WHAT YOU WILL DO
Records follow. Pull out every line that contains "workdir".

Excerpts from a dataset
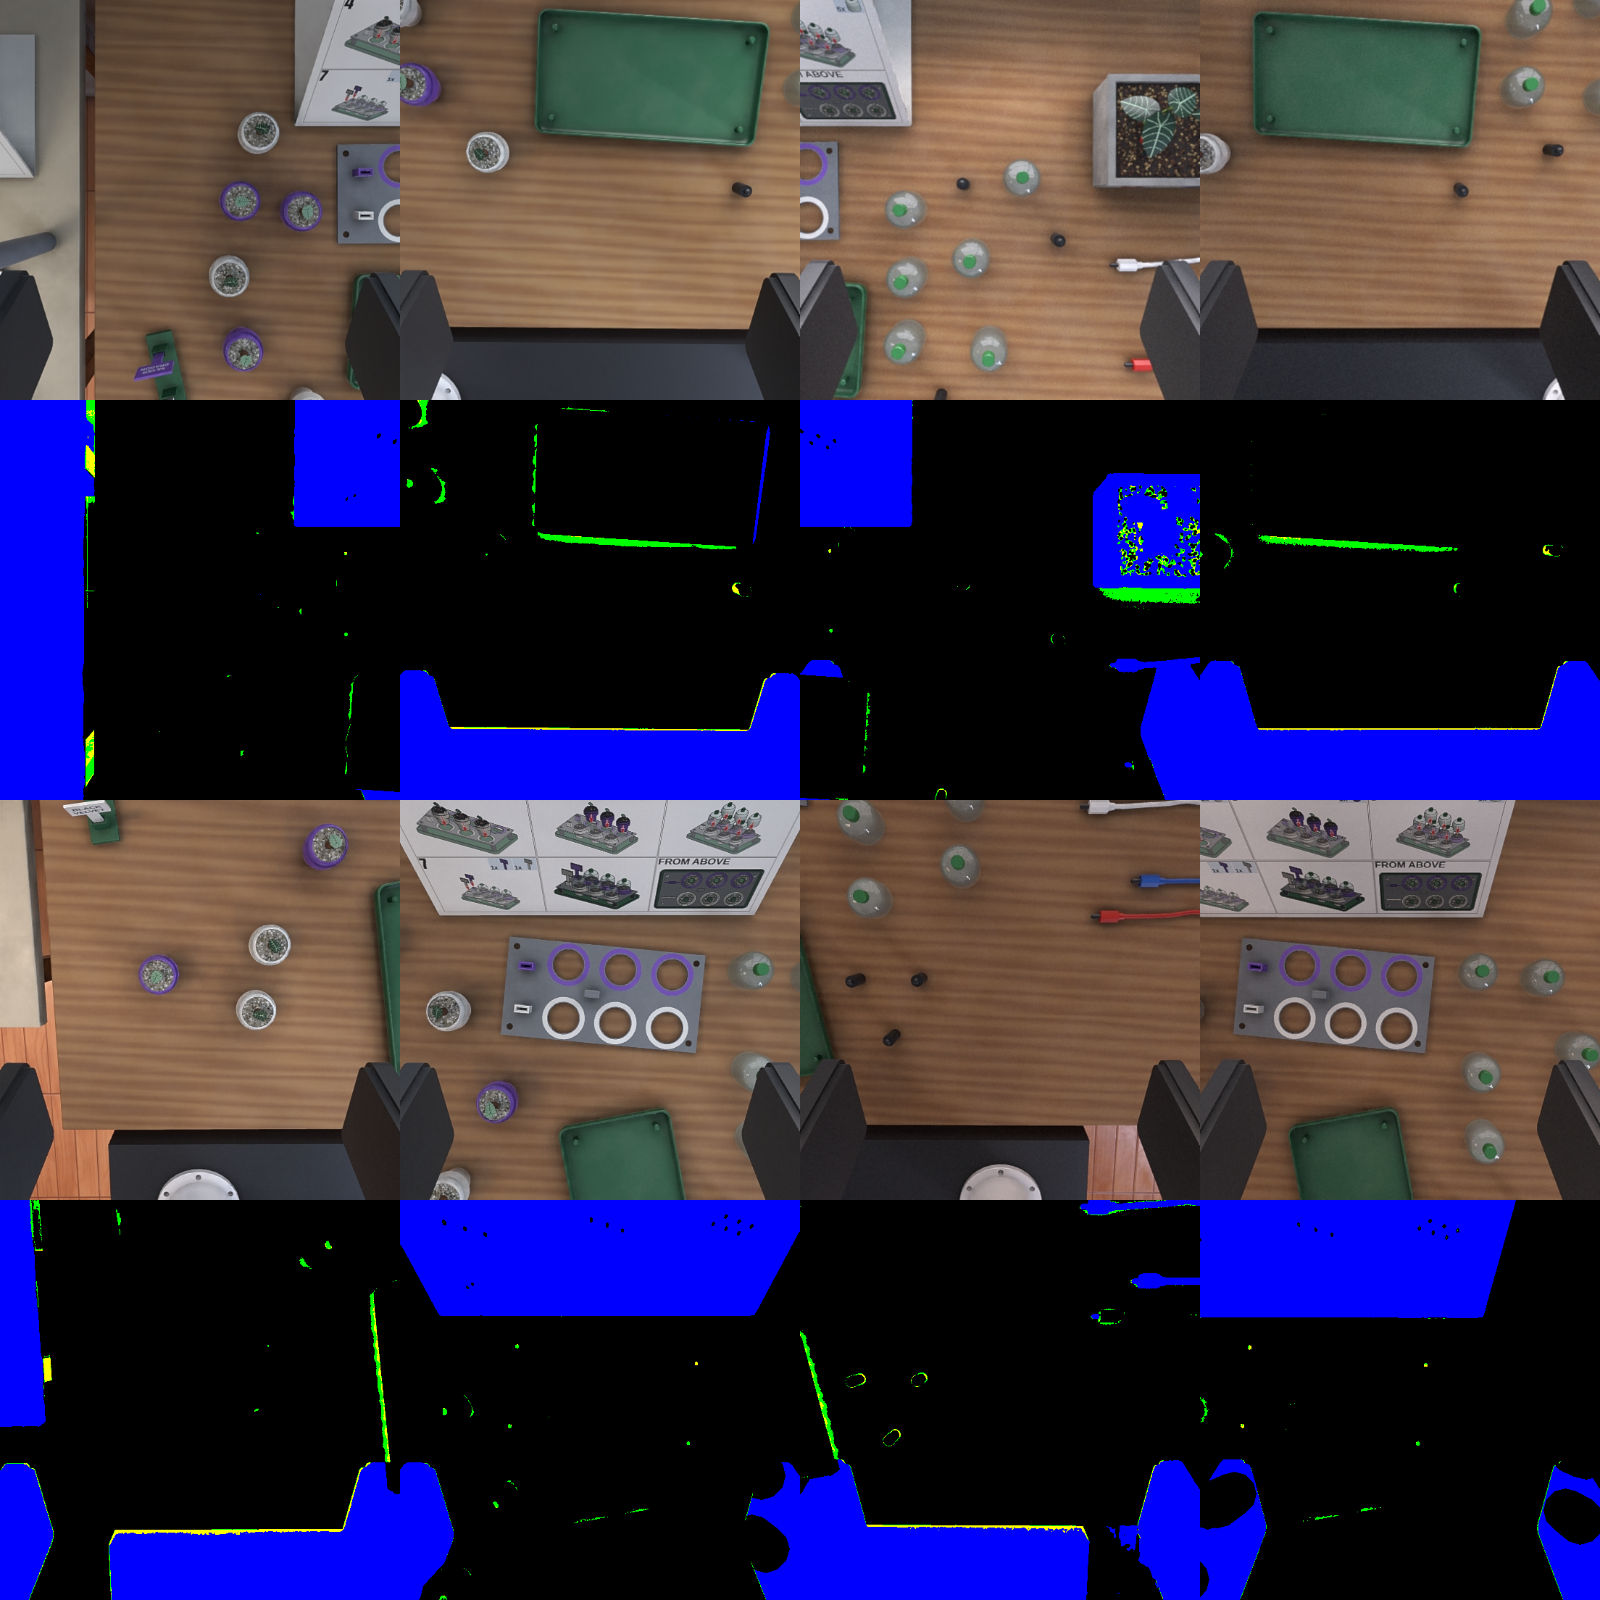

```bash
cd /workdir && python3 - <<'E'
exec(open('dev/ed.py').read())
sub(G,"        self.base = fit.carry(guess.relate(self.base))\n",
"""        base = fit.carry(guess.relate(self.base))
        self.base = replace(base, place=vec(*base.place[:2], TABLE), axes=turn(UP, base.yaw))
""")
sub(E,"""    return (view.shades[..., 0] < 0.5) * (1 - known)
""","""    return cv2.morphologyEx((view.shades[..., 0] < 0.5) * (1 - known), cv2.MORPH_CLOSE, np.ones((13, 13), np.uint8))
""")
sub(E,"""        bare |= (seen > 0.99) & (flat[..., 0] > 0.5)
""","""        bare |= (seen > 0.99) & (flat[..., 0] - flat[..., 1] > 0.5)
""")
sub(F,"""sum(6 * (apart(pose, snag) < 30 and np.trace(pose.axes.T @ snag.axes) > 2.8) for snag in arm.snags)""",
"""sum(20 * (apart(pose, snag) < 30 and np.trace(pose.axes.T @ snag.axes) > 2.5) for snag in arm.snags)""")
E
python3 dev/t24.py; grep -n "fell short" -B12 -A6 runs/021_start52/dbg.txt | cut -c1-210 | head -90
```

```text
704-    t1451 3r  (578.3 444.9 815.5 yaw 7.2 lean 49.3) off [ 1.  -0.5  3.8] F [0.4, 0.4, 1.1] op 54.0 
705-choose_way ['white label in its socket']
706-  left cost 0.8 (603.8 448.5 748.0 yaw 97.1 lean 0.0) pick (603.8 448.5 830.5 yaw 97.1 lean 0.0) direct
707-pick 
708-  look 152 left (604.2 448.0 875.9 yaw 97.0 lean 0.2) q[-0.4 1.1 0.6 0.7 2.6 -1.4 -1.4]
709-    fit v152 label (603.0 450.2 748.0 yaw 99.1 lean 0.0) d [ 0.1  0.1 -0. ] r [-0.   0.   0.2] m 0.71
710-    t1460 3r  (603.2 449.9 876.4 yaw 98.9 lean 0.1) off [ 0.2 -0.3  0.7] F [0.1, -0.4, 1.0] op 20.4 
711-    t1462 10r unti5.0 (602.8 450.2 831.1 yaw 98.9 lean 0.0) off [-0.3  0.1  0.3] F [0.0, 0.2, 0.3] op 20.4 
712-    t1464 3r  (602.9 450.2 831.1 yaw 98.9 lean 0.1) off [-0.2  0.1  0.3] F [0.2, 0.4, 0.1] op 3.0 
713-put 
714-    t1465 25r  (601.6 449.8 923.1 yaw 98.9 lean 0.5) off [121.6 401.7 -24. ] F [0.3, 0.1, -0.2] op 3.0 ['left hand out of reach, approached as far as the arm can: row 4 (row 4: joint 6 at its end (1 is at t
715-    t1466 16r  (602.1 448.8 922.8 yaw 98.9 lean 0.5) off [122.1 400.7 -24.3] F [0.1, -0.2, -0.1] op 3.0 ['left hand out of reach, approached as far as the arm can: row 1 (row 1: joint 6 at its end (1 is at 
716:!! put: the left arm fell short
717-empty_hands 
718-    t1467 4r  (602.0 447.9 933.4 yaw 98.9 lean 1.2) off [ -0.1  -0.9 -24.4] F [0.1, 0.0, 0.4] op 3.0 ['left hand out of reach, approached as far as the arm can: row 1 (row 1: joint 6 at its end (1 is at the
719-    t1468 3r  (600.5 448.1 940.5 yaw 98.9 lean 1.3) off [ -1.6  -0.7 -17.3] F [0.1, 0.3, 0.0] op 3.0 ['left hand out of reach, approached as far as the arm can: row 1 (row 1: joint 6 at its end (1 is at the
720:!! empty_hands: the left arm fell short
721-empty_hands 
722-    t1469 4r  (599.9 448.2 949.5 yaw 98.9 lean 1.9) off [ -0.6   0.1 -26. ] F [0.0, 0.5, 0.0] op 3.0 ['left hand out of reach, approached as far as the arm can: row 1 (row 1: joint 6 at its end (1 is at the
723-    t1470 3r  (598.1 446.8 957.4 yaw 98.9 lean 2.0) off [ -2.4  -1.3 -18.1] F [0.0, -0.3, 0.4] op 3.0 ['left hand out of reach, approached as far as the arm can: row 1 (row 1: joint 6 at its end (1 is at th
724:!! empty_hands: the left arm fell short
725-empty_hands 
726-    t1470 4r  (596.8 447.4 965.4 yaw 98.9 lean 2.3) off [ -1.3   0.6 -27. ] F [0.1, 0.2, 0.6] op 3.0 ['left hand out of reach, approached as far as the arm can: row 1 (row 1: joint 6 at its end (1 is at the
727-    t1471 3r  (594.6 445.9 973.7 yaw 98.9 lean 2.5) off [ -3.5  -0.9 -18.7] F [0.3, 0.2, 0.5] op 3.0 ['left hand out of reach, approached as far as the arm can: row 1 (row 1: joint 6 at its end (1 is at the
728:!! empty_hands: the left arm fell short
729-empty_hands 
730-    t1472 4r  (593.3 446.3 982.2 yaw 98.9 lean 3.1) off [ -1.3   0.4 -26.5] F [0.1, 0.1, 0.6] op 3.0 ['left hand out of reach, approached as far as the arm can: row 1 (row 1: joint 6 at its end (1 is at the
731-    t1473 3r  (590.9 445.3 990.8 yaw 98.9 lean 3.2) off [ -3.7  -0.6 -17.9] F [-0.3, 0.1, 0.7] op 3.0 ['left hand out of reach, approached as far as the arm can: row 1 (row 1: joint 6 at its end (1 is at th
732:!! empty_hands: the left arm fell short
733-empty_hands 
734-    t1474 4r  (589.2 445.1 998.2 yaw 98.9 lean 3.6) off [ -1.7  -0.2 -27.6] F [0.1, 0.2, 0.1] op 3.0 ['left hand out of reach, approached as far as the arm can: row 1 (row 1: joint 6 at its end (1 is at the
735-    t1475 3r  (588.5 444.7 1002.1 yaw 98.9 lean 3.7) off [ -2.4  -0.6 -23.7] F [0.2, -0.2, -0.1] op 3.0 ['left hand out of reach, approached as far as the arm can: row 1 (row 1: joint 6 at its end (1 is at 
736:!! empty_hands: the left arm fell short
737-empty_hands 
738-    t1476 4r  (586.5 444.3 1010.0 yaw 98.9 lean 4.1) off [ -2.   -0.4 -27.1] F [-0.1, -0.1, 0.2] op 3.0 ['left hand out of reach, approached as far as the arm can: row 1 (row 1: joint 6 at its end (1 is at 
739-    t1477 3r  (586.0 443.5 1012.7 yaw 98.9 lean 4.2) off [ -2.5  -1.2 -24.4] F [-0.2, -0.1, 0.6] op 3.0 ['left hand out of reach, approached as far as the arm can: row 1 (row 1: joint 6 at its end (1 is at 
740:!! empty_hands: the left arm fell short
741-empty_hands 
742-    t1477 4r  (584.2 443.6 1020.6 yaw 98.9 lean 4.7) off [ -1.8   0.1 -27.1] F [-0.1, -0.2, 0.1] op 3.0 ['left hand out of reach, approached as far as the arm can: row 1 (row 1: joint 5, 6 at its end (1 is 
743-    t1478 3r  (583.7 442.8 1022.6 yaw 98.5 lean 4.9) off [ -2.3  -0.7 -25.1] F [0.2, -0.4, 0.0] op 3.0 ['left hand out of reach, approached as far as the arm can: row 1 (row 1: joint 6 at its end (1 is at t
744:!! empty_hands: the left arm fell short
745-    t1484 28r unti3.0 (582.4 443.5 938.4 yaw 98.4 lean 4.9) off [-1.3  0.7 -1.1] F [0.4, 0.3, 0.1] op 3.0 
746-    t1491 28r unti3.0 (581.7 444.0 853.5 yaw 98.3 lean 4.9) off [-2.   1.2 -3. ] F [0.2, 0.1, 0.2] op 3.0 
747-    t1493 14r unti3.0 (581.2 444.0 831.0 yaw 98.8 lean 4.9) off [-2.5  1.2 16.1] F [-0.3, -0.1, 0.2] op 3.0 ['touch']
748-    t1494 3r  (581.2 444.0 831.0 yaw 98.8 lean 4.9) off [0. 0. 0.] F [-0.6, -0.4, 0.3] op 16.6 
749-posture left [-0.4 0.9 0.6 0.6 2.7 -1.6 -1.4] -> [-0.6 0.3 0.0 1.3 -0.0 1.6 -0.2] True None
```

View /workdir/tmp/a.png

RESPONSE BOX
cd /workdir && python3 - <<'E'
View /workdir/tmp/a.png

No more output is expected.